One might think that this is simply a redescription of Doris’s notion of local character traits. Recall that local character traits such as “battlefield physical courage” are productive of behavior in very narrowly specified conditions, and simply are not causally operative during storms on the high seas, while being tortured, or upon stepping into a den of snakes. I argue (see below in the main text) that traditional Western virtues such as “honesty” are descriptive and normative behavioral labels, so I have no problem agreeing that we can parse them as finely as we want based on whatever behavioral patterns we identify. The level of descriptive grain we prefer is governed by our pragmatic interests in prediction and explanation. (See Jacobson 2005 for a related argument about parsing virtues.) However, my hunch is that Doris is after a much more fine grained and limited dispositional entity than Xunzi promotes, and I address the causal role of psychological entities and their conception extensively later. For an immediate difference, note that Doris is positing narrowly specified traits, while Xunzi endorses type-level comprehensive models as implicit, abstract, emotive, interpretive, and procedural knowledge structures (which may support but are not merely dispositions, nor dispositions of a simple sort). The only thing they seem to have in common is that they are each indexed to situational types, and hence, given Doris’s definition, stable. Using this simplistic comparison, one may still attempt to argue that Xunzi is merely endorsing something akin to Doris’s local character traits. But even granting this for the sake of the argument would not deflate Xunzi’s account: Doris endorses the ethical development of local character traits while Xunzi holds that type-level psychological models are “training tools” that are transcended in moral development.

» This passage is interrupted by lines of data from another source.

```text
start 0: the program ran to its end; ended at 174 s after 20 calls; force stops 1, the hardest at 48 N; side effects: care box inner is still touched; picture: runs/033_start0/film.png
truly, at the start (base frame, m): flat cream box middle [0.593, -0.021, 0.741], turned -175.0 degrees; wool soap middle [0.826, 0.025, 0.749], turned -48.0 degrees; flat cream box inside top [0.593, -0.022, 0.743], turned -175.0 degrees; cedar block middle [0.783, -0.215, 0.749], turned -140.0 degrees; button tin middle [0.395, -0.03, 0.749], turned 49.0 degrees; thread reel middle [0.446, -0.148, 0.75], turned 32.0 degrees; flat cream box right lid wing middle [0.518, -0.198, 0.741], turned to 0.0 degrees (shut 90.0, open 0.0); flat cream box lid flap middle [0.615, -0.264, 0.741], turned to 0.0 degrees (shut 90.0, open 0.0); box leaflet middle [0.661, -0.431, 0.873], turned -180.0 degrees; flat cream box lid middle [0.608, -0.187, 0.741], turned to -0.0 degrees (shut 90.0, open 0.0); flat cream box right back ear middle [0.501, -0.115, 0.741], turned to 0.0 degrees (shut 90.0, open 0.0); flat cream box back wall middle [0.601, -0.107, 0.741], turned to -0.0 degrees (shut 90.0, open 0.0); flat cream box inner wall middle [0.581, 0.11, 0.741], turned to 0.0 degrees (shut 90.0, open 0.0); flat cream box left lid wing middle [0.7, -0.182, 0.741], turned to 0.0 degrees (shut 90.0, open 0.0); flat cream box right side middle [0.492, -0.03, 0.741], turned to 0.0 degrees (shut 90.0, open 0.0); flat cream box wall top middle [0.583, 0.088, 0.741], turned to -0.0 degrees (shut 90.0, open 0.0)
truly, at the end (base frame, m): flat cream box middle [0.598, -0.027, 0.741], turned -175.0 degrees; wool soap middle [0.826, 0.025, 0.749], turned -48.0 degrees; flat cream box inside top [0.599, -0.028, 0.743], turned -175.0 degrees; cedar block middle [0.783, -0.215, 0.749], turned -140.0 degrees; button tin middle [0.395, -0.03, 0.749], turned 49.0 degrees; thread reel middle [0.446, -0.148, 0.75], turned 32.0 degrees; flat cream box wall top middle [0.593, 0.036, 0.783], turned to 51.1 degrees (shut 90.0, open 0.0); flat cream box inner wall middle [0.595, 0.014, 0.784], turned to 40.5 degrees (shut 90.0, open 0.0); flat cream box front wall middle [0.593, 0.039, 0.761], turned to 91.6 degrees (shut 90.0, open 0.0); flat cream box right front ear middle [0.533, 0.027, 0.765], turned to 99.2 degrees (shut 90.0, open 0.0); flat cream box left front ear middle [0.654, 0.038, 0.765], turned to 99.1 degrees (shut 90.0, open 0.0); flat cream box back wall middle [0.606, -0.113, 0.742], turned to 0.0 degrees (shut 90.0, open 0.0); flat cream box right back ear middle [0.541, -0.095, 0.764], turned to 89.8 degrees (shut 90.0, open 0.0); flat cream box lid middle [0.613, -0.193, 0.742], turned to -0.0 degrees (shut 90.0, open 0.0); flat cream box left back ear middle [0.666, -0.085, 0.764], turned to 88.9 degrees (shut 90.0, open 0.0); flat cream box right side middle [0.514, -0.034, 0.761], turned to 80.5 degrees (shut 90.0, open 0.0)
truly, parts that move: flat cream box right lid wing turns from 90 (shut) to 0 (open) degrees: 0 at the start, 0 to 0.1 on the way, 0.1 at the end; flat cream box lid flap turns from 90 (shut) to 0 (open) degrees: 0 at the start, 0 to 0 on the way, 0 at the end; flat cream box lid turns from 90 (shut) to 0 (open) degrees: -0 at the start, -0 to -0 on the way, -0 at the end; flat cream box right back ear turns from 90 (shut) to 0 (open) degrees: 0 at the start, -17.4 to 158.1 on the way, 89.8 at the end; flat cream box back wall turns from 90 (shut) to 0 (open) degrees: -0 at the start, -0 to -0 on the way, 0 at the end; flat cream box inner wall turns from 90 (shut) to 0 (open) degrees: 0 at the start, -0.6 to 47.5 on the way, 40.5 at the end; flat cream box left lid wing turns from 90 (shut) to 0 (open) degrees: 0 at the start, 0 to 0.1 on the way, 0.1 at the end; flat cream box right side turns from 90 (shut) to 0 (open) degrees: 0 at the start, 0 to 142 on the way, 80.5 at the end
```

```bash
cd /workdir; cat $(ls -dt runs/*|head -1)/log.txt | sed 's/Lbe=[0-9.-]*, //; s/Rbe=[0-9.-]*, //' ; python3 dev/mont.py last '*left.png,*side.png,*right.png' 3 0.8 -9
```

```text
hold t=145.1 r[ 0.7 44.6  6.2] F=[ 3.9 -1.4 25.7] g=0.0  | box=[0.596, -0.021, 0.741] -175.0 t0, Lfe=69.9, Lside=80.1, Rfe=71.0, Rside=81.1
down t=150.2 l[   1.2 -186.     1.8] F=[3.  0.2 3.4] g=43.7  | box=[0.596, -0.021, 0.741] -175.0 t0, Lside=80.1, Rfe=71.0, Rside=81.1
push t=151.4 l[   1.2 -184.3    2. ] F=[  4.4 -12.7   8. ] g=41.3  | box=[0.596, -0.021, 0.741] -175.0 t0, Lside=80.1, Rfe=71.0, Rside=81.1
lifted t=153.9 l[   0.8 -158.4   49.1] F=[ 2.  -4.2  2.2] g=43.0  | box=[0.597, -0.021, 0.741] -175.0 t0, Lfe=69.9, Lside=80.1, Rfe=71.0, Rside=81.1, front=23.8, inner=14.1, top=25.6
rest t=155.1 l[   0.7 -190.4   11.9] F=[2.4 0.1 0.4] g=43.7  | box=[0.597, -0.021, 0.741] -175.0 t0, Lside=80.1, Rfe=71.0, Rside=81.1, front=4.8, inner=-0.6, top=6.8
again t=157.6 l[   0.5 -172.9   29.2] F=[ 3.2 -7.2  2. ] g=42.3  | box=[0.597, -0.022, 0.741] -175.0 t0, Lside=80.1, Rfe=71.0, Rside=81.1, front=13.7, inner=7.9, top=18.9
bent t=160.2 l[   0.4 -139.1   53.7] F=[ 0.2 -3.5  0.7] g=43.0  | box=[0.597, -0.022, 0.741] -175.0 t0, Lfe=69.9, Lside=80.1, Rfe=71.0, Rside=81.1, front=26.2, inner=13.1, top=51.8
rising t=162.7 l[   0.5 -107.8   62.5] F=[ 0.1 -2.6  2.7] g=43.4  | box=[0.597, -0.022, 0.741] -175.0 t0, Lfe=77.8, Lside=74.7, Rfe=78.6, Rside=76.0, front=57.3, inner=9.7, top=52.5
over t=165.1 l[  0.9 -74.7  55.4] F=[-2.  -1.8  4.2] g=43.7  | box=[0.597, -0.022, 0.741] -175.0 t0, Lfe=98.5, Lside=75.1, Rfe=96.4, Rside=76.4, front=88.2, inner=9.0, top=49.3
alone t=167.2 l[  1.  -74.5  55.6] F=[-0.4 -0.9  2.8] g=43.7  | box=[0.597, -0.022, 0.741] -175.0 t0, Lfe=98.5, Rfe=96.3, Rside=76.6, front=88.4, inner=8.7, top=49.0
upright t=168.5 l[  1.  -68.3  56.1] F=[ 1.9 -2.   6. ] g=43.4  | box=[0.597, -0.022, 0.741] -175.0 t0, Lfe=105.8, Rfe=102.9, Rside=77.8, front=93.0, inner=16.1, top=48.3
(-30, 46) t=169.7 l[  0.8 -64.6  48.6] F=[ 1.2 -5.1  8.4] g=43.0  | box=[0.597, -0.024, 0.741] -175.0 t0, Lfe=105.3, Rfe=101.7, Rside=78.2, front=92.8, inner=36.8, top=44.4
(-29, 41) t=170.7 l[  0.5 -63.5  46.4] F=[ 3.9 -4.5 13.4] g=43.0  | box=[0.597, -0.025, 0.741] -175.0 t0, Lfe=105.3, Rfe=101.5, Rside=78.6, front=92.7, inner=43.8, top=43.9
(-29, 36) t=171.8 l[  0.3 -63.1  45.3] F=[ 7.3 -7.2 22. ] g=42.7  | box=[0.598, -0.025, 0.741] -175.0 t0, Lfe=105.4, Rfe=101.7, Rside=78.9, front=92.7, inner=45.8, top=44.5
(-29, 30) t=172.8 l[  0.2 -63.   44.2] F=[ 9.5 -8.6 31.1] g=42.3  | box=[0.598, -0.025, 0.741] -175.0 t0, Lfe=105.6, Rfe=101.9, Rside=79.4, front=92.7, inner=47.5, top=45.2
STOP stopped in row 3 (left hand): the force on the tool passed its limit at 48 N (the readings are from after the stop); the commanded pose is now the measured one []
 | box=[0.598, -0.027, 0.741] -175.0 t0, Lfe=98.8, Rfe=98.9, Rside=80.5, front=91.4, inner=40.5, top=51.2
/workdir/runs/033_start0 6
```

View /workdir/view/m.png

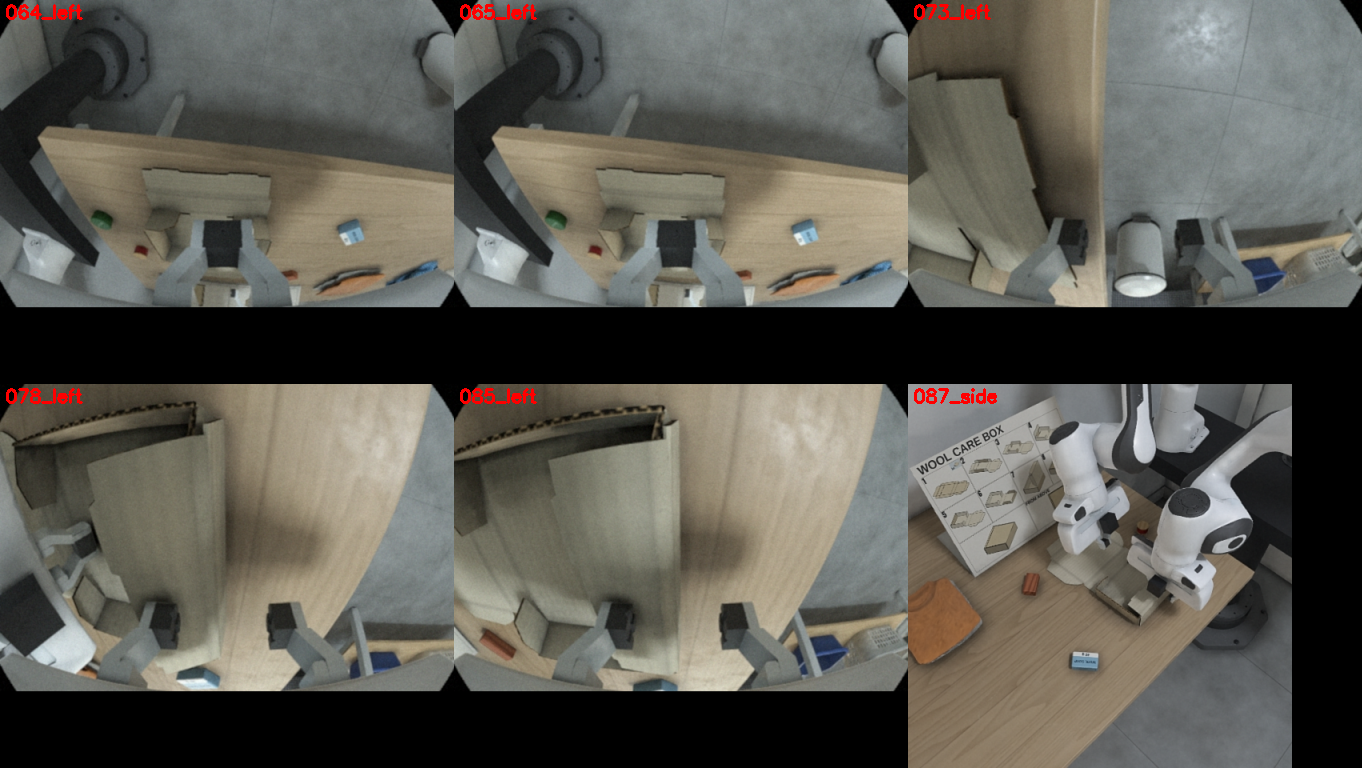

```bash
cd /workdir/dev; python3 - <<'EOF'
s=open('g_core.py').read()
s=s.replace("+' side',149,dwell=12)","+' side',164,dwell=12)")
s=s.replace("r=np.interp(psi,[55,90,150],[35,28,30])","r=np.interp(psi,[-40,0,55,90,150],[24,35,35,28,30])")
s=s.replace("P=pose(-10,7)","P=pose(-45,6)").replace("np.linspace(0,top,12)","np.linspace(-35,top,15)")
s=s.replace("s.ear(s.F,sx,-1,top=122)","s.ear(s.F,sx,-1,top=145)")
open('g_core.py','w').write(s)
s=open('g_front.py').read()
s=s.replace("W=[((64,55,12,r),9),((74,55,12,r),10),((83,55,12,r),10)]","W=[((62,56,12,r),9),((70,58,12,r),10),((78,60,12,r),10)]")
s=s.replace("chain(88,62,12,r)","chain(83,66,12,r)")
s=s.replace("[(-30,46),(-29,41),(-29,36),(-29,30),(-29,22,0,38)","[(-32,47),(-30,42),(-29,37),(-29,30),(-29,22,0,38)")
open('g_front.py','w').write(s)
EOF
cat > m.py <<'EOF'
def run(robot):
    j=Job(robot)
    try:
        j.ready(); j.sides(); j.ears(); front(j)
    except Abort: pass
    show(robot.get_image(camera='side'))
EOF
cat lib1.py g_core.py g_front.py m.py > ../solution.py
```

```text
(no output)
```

These are behavioral labels insofar as one only has observational evidence of behavior. Unfortunately, we do not have access to the mental states of others; I do not know when someone feels sorrow internally unless I can observe some external or behavioral manifestation of it.


Indeed, one might wonder what purpose attributing a global character trait of “honesty” would serve in this case. Clearly I might describe her as “honest” because she routinely returns money, but this is an accurate description as well as a commendation of her behavior. Insofar as she exemplifies a type-level pattern or model that I can identify via a label, at the least, I can make fairly accurate predictions on the basis of her past behavior, and at most, I can be an instrumentalist about such type-level psychological models. But for Xunzi, attributing a psychological entity to her is less explanatory than one might assume: first, the type-level psychological models are only stable (hence, they would not yield viable predictions across situation types anyway), and second, as is detailed in the main text below, the observed regularity in her behavior is a consequence of the joint regularity between type-level psychological models and situations (hence, there is little temptation to attribute psychological entities—with a strong form of realism no less—if what we observe is a consequence of a causal nexus).


Merritt (2000) argues for the sustaining social contribution to character (SSC) against strong forms of the motivational self-sufficiency of character (MSC). Doris claims that “the notion of socially sustained virtue seems to be predicated on the realization that robust traits are deeply problematic” (2002, p. 91). However, as Merritt notes, the degree of social contribution versus internal sufficiency in virtue ethics is itself a normative issue. I argue further that it is deeply problematic to assume a sharp divide between situational and psychological causal relations, quite apart from the normative assumptions one makes. I address this point at length later in the paper.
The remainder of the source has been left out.